If you’ve previously ranked really well and then dropped significantly (if not completely out of the rankings), you may be on the wrong side of a penalty.
The only thing you can do is check the Google Manual Actions report and start correcting the issues.
If you have received one of these reports, it means a human reviewer has determined that your website is no longer compliant with Goggle’s guidelines.
What could cause a Manual Action? According to Google, you could be penalized if the reviewer determines that you have:
- A hacked site – Someone has uploaded and hidden malicious content on your site.
- User-generated spam – Spam comments on forums or blogs.
- Spammy freehosts – A significant portion of the pages hosted on a service are spammy.
- Spammy structured markup – Markup on the page is outside the guidelines, like making some content invisible to users.
- Unnatural links to your site – If you have a lot of links deemed artificial, deceptive, or manipulative (including buying links or participating in link schemes), you may be penalized.

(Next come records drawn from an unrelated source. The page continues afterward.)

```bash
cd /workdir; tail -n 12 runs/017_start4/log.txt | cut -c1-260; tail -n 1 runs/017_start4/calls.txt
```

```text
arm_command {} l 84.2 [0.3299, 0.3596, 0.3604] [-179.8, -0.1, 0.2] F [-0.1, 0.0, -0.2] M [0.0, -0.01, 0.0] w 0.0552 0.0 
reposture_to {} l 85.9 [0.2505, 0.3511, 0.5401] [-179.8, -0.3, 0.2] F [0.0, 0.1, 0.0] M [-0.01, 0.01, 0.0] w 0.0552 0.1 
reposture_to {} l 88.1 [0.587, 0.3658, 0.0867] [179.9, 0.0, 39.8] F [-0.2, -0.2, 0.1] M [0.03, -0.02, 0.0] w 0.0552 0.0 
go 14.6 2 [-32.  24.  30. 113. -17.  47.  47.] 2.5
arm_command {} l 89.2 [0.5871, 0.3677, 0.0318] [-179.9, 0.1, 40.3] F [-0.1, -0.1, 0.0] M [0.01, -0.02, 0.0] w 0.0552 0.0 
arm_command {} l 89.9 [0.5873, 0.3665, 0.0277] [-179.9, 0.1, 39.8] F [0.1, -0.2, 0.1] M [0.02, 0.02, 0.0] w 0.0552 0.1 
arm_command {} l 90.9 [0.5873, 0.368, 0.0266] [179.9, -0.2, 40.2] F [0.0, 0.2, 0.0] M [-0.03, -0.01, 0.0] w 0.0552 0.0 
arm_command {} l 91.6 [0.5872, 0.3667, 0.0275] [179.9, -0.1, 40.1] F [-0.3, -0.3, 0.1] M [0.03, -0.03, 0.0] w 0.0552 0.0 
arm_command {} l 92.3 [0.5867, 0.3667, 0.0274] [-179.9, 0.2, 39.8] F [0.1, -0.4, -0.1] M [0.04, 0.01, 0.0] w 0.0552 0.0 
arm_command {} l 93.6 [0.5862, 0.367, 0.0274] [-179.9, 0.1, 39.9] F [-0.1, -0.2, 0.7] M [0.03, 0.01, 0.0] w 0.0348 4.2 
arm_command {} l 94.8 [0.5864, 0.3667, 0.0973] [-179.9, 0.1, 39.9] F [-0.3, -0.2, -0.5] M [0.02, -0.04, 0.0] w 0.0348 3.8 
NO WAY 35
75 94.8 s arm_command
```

- Unnatural links from the site – Same as above, but now they’re coming from your site.
- Thin content with little or no added value – Your pages need to offer some real value to users.
- Cloaking or sneaky redirects – I.e., showing different pages to users and to Google.
- Pure Spam – This includes most of the stuff already mentioned, just more aggressive and overt.
- Cloaked images – Manipulative use of images in order to get more clicks.
- Hidden text and keyword stuffing – These are oldies but goodies, and apparently it’s still enough of a problem for Google to list it here.
You’re Treating Your Website Like It Exists in a Vacuum
We’re not just trying to sell you on our other services, here. Online marketing is simply a far more holistic strategy than it once was.
Elements like time on site, number of clickthroughs, number of mentions around the internet, and engagement on social media all figure into your rankings.
Granted, some of them affect your rankings more indirectly than others, but they all play an important role.
Google is looking at more signals than just those you’re putting out on your website.
We’re not saying that posting regularly on Facebook is directly connected with better rankings. We’re saying that building a community on social media will lead to more people visiting your site, clicking your links, and reading your content.
And all of those things can lead to more than just better rankings.
These days, though, the most common reason your website isn’t ranking is probably:
Your Competition Is Doing More Than You
You’re not doing SEO in a vacuum.
Search engine optimization is no longer a secret technique that your competition has never heard of. It’s an integral part of modern marketing, and for every link you’re not building and every blog you’re not publishing, your competition is
So, if you start to think you don’t need it, or if you start to think you’ve done enough, then there is someone working really hard to show you how it really should be done.
If you’ve been dipping your toes into SEO, you may start to see a little movement up the rankings. However, the simple fact is that those who wade out into the deeper end of SEO are going to see more results than you.
Remember, when you start doing SEO, it isn’t you against Google. It’s you against all your regular competition. And you’re all aiming to set up shop in a very limited space.
Even Small Changes Can Make a Difference
You may be thinking that there is a lot to do to start climbing to the top of the search engine rankings.
And you’d be right.
However, that’s just more of a reason to get started now. You can begin by making some small and simple changes to your website, even before you start thinking about whether you should hire an agency or go in-house for your SEO.
If you’re not ranking yet, you may just need to give it a little more time.
You may need to dive into a serious overhaul of your website.
Either way, examine your current situation, start small, and begin making the changes you can.
You may be surprised how much they help.